И потому они со Стази часто шли по делам оживленными улицами в самые жаркие часы, она в простом платье, он в гражданской одежде, и Стази была уверена, что внешне их отличить от поляков невозможно. Оккупация выглядела совсем не так страшно, как ей представлялось, конечно, не так, как в Париже, где, как рассказывали, бьет ключом ночная жизнь, аншлаги в театрах, переполнены пляжи на Сене. Стази невольно представляла себе Новгород, но, если оживленную площадь кремля, где вперемешку гуляют немцы и местные жители, еще можно было вообразить, то все остальное пропадало в какой-то грязной мгле. Ни магазинов, ни кафе, ни какого-нибудь свободного общения она не могла себе представить, а вместо этого мерещилась зима и одинокие фигуры, бредущие по снегу. Наконец, Стази не выдержала и прямо спросила Рудольфа:
– Скажи, а у нас… тоже так?
Несмотря на странность вопроса, Рудольф все сразу понял, отвернулся и глухо ответил:
– Нет. Не так.
– Значит, намного хуже.
– Да. Именно поэтому я и мы все работаем. И я не понимаю, как Трухин мог отказаться…
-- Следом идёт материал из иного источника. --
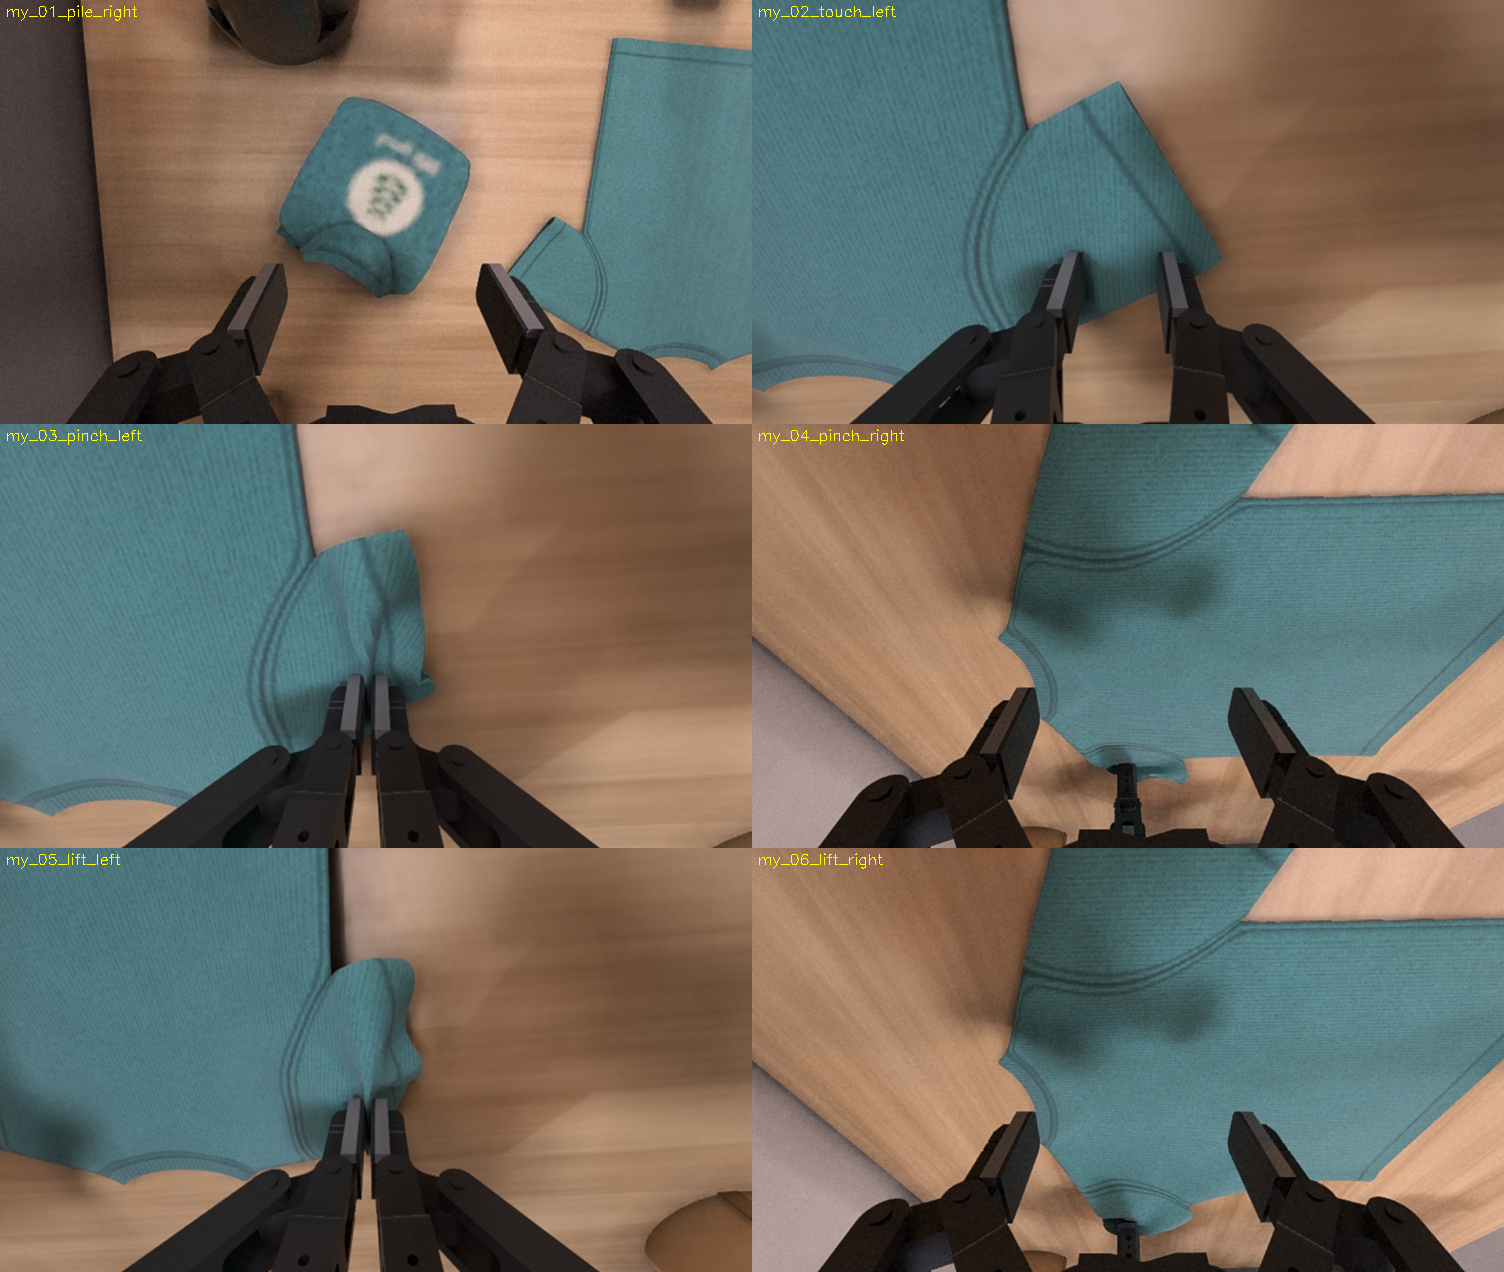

– Ты же сам говорил, что он попал в плен еще в июне! Он ничего не видел, как и я. Он даже этой оккупации не видит! Он солдат и мыслит, вероятно, как военный, которому и в голову не приходят те ужасы, которые вы устраиваете мирному населению! А мы все думали об освобождении, а не о виселицах! – уже почти кричала Стази, и на них стали оборачиваться.